Irakli Alasania, who describes himself as “more a centrist” politician, says “a multi-pronged” pressure campaign should be used to achieve early presidential elections and “peaceful power transition.”
“Yes there is radical stance among large part of the society. But we should not become hostage of radicalism,” he said in an interview with Civil.Ge on March 10.
Alasania, 35, who leads the opposition Alliance for Georgia, which apart of his political team, unites the Republican and New Rights parties, says he plans “to expend broadly the campaign throughout provinces in order to deliver my plan and platform directly to the people.”
Although having plans to develop own party infrastructure, he said, his team right now has to mainly rely on the one of the Republican and New Rights parties, especially in the provinces. He said that funding for his movement currently comes solely personally from his team members.
Below is the transcript of the interview:
Q.: You have called on other opposition parties, those planning to launch protest rallies from April 9, to work out a joint action plan to have a detailed vision on how things can develop; what is your action plan that you are offering to those parties?
A.: First of all let me tell you what our Alliance’s plans are. We are in the process of setting up of our offices in the provinces with the task to engage as many people as possible in the process of plebiscite – in gathering signatures with the demand to hold early presidential elections.
The second task of those regional headquarters on the ground in the provinces, as well as in the capital city, will be developing the country’s development strategy through working and through relation with the society; on the expert level we have already started working on this, including on foreign policy course, economic program – that will be our platform that we plan to offer to the society; at the same time we want a dialogue with the society as we are interested to know the opinion of people over these issues; for example tomorrow we are planning a meeting with a group of displaced persons. We will have permanent relation.
Q.: So you are launching a campaign to deliver your message…
A.: We want to be engaged in a dialogue with the society and those offices in the provinces and the capital will be a tool for that purpose – with two tasks: collecting signatures and relations with the public.

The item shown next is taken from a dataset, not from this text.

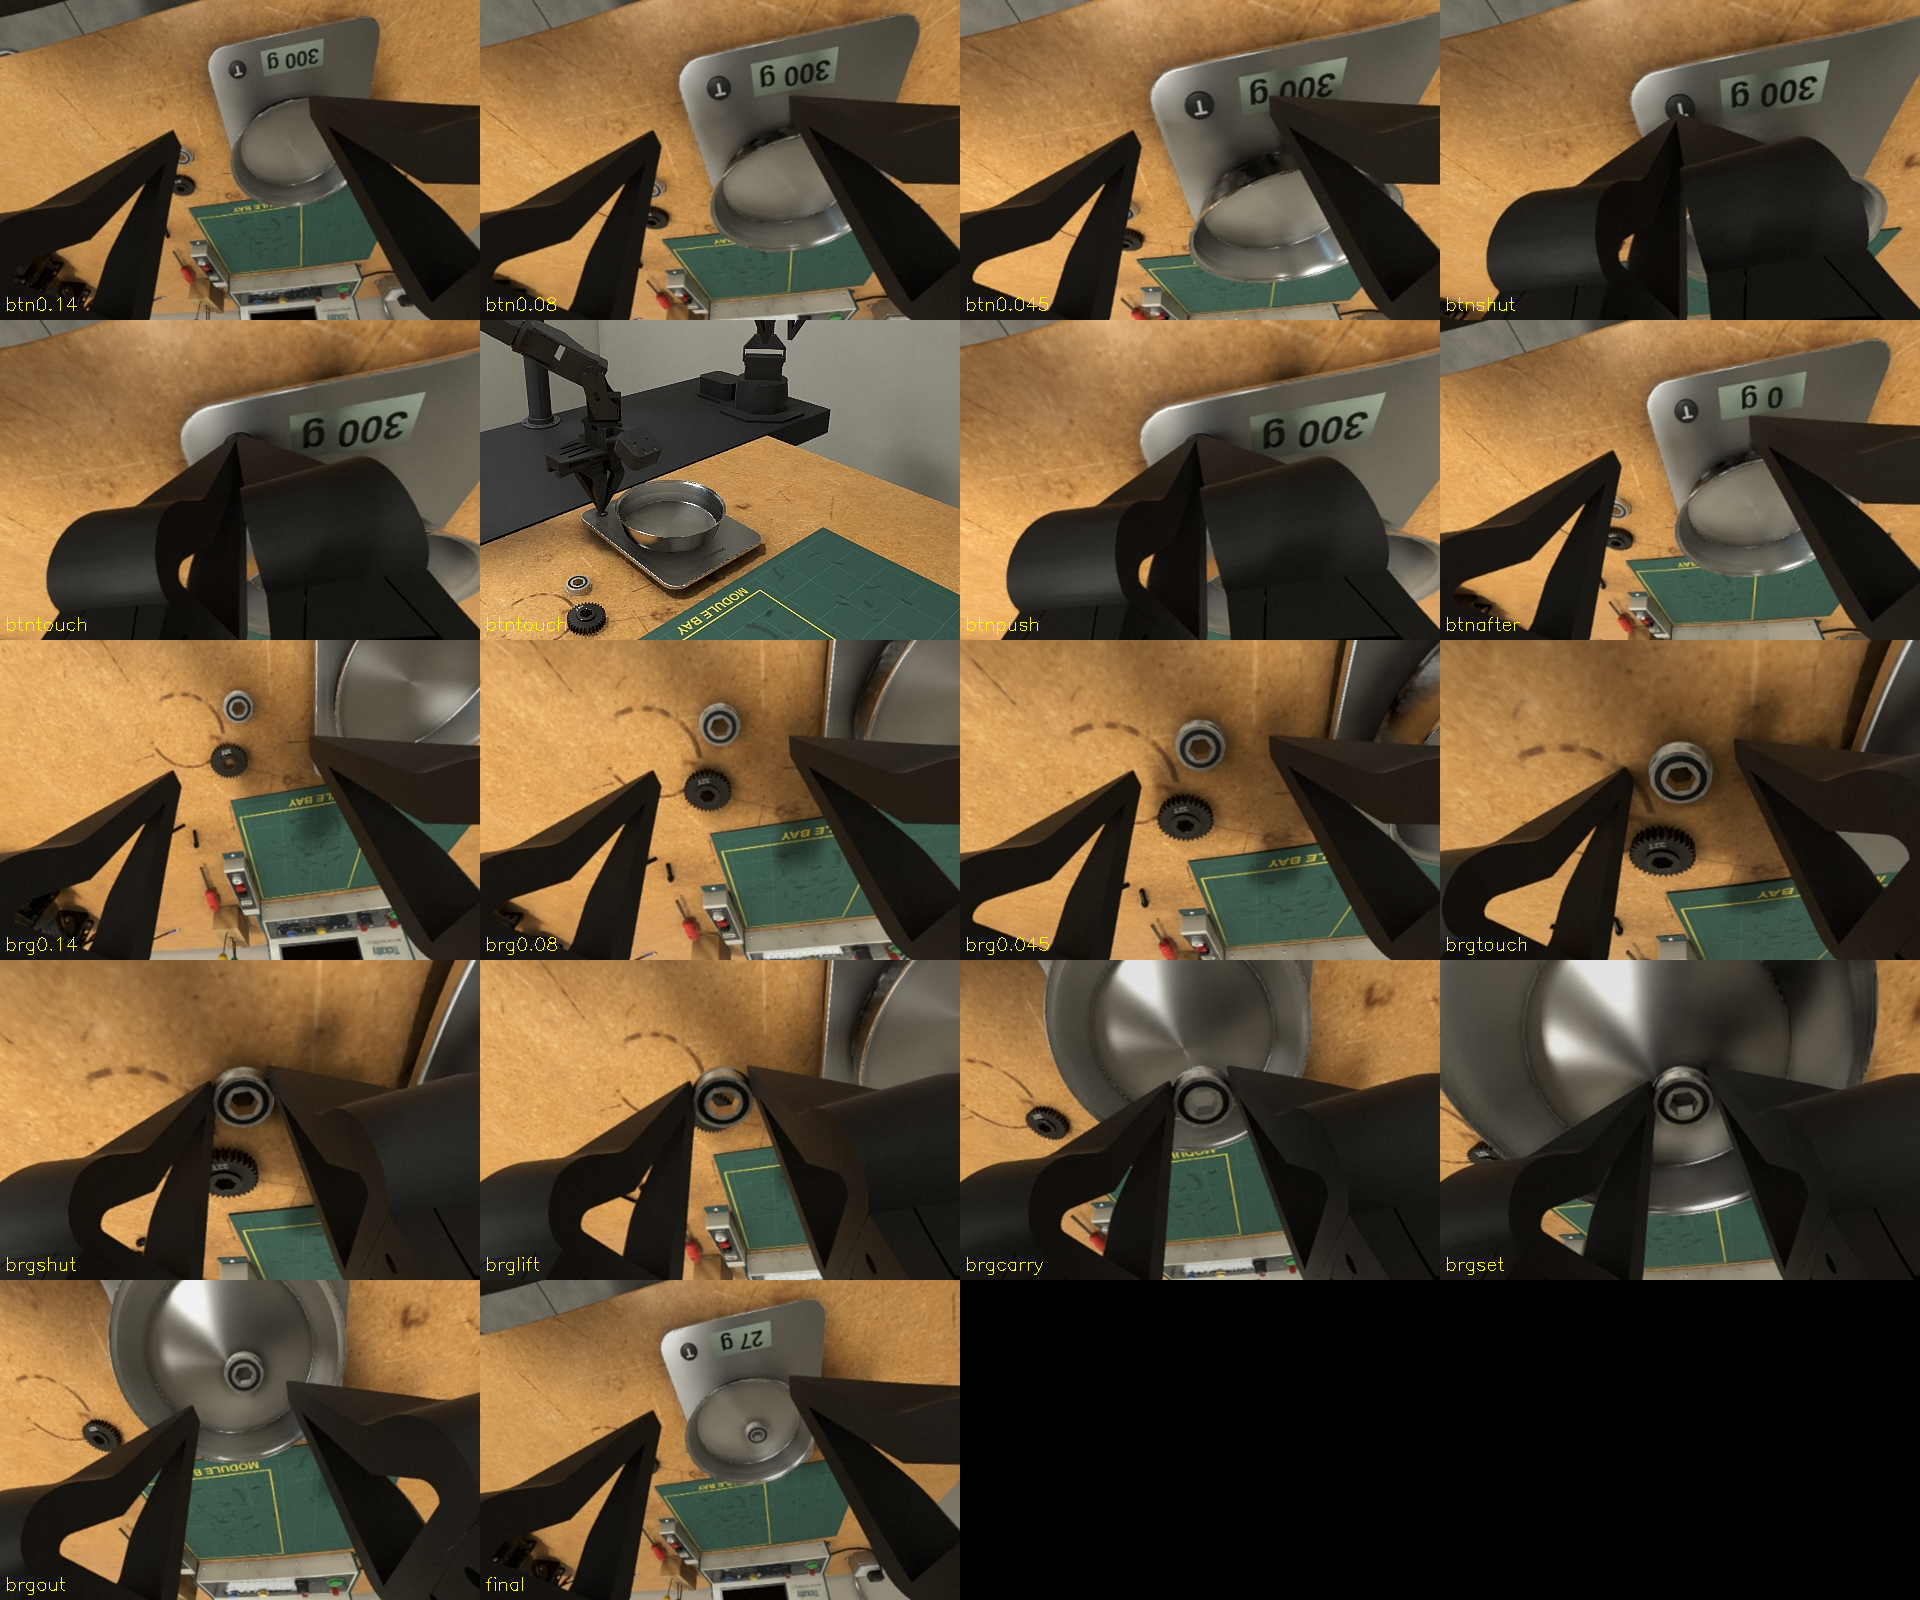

At the same time in parallel to this process – and going back to your first question – consultations are ongoing with those opposition groups, which pushing for the protest rallies in April. These two directions [of the Alliance and of another group of opposition parties] do not contradict each other; on the contrary, they can become mutually supplementary.
Of course we believe that peaceful protest rally is one of the forms of expression of people’s will; as far as we agree on the same goal [resignation of President Saakashvili], we have also an agreement on this particular method of struggle.
But what we are talking about during these consultations is concrete forms, organizational issues, time span and other issues related with this process.
Q.: And what is in particular your vision on these issues? What are you offering other parties?
A.: I see it this way: it must be part of the entire strategy, which includes protest rallies, we talked about monitoring mechanisms over state structure; it should be a permanent public pressure on and monitoring of the authorities and to call on them [the authorities] to launch the country’s peaceful transformation process through dialogue [with the opposition].
Q.: Does it mean that you will adhere to a gradual, step-by-step, maybe a long-term process of pressure campaigns…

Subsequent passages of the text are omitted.